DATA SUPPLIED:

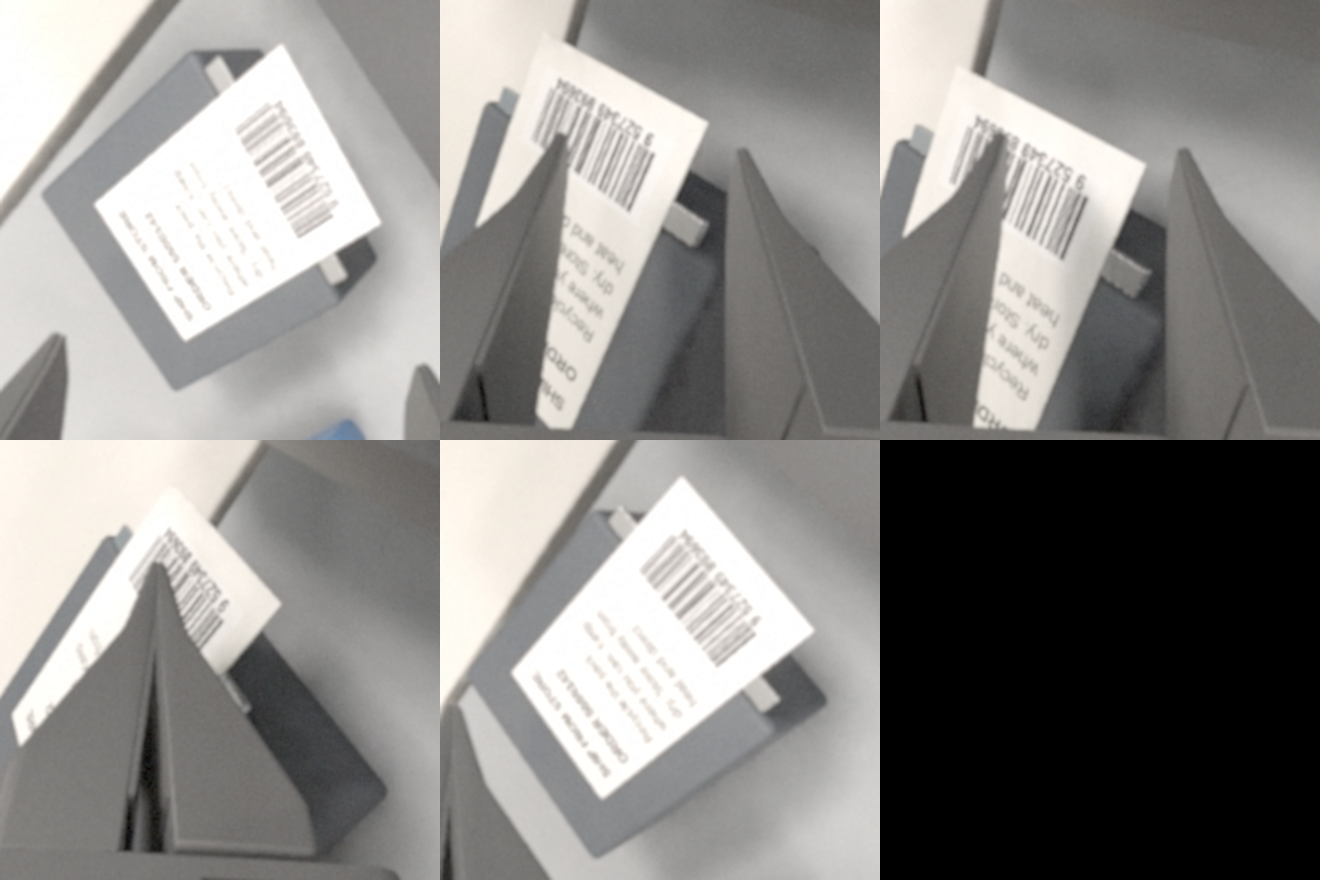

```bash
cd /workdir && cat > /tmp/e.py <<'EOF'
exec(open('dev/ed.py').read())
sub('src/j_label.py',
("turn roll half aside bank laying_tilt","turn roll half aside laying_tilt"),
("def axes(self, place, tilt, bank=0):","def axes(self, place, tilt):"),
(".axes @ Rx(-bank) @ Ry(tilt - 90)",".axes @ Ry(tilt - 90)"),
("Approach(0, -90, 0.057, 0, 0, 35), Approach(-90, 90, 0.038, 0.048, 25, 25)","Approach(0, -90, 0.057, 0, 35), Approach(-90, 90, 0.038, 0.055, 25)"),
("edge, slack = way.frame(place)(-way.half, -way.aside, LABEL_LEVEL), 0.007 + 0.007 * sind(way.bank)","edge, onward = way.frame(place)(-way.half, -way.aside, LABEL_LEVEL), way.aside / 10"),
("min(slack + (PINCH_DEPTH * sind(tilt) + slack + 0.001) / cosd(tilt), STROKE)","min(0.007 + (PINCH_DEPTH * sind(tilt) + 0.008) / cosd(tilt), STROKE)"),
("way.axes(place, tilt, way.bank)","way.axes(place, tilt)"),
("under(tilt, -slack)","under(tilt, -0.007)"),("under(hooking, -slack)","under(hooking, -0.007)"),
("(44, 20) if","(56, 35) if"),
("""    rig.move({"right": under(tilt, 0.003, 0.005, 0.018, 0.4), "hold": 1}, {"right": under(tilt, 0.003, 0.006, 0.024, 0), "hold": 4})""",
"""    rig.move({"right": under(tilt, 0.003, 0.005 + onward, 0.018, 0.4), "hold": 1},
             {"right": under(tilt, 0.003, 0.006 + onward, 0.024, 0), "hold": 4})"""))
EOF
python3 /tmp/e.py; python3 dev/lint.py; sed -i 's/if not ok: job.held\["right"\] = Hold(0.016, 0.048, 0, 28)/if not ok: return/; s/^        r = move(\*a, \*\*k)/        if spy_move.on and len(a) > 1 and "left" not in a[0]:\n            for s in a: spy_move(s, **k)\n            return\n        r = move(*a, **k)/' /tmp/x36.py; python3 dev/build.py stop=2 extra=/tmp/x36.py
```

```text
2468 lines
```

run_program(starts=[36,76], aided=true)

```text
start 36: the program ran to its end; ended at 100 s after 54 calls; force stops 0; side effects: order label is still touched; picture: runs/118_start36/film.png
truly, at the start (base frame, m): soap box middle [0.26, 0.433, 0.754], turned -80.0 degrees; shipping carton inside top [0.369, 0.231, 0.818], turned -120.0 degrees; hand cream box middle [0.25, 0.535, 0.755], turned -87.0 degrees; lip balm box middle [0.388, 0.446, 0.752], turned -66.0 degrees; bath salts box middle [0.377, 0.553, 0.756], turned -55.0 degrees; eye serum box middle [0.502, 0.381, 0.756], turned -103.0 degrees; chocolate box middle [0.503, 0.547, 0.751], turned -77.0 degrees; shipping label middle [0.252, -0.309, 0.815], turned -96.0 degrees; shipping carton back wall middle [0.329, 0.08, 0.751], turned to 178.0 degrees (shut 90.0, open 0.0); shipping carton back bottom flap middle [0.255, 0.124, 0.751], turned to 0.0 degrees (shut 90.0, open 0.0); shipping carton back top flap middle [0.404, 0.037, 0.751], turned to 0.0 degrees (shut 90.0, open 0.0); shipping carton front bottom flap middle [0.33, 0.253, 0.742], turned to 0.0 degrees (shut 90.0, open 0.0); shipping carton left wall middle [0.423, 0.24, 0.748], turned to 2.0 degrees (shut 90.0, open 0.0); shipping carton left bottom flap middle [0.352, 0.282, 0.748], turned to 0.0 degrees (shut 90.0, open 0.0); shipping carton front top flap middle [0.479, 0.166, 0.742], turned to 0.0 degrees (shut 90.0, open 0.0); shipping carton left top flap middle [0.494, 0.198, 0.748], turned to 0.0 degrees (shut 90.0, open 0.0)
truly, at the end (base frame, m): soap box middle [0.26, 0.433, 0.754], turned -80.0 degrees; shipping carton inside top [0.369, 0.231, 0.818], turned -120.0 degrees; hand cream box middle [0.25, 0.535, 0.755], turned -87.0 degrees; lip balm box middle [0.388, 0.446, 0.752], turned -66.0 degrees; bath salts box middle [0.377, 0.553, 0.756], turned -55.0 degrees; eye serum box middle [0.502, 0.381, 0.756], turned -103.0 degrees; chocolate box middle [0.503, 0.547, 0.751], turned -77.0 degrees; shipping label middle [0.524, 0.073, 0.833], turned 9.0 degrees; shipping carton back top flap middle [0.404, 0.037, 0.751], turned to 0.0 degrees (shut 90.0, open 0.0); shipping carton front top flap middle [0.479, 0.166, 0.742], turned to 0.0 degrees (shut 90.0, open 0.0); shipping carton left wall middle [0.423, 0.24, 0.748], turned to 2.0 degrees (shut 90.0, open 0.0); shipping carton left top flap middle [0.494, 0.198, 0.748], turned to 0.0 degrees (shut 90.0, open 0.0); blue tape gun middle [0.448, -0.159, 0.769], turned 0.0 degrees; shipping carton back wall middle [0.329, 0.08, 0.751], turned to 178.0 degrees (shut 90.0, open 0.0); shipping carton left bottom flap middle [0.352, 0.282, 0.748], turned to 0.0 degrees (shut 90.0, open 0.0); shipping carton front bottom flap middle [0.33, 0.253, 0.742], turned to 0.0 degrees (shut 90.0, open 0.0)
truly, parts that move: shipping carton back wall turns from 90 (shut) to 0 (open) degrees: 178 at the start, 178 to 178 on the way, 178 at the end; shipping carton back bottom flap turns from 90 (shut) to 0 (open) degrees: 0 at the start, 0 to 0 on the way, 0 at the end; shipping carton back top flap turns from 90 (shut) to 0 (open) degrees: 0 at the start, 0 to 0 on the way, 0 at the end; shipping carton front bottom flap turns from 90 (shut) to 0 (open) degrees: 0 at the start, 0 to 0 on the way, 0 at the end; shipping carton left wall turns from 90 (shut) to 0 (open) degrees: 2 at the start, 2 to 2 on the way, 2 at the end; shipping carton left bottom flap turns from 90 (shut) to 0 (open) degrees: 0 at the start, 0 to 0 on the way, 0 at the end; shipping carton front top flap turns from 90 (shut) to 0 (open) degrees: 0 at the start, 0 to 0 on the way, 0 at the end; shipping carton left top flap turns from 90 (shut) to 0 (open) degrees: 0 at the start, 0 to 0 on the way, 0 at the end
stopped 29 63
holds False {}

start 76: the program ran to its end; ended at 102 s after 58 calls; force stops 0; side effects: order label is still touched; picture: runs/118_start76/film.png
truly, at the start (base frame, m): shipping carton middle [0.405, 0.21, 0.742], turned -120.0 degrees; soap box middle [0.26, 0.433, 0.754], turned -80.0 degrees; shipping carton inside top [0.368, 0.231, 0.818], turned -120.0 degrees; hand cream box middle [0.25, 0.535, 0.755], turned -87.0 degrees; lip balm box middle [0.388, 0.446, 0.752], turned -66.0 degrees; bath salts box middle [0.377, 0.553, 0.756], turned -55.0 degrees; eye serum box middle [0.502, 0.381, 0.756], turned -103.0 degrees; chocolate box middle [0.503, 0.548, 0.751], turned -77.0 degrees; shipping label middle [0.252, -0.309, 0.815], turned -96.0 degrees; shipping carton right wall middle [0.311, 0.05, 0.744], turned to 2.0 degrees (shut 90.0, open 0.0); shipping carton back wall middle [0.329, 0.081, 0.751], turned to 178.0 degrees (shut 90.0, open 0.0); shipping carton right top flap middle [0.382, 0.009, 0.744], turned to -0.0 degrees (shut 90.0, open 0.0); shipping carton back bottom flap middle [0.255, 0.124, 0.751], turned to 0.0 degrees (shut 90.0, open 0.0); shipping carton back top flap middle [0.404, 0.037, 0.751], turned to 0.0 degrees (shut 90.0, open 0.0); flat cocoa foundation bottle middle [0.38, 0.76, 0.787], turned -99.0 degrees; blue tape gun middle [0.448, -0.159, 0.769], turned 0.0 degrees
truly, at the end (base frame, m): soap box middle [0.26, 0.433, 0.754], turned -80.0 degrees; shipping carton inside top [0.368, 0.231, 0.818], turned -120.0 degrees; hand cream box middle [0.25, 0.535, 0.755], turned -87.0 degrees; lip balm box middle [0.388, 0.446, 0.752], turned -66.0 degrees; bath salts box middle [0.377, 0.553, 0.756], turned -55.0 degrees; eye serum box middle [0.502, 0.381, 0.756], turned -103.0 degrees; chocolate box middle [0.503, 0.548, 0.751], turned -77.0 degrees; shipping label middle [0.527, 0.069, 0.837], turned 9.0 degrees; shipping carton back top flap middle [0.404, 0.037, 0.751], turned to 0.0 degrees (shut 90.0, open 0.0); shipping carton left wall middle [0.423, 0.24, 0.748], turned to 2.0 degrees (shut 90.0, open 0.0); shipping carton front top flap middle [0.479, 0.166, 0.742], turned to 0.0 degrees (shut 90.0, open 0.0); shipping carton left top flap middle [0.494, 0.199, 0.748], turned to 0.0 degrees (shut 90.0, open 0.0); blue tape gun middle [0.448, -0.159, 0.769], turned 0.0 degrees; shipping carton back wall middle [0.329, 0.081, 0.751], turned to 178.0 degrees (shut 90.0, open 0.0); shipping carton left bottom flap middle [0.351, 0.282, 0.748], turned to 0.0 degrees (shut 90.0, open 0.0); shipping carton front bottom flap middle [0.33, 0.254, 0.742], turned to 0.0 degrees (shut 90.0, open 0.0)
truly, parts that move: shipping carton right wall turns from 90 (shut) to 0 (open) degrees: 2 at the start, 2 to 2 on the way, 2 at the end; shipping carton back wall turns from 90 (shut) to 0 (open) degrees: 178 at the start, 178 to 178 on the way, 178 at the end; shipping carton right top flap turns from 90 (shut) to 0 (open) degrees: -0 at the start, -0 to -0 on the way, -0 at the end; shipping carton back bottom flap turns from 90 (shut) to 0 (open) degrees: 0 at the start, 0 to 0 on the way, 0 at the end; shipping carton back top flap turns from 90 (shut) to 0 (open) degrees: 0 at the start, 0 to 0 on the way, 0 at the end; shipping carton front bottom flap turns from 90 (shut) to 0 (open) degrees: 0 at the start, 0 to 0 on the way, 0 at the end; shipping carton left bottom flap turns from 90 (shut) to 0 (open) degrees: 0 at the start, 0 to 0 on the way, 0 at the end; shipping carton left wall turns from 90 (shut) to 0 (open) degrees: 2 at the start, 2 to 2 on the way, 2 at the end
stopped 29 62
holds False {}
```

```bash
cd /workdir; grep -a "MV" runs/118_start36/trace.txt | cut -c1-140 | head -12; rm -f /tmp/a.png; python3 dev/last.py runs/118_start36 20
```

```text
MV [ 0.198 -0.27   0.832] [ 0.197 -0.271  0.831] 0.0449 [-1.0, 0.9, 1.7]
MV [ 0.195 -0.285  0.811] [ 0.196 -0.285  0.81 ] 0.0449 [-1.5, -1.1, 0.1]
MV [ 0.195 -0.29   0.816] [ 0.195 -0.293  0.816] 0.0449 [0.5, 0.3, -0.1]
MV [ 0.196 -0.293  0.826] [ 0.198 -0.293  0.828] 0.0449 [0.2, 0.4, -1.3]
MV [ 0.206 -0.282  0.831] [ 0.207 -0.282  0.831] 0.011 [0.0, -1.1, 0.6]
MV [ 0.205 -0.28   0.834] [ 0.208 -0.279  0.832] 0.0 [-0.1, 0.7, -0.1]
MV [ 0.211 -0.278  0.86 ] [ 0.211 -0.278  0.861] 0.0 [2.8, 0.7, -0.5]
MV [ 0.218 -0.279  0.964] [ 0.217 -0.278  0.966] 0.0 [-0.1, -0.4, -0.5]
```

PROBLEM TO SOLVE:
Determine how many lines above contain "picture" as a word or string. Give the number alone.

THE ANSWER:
2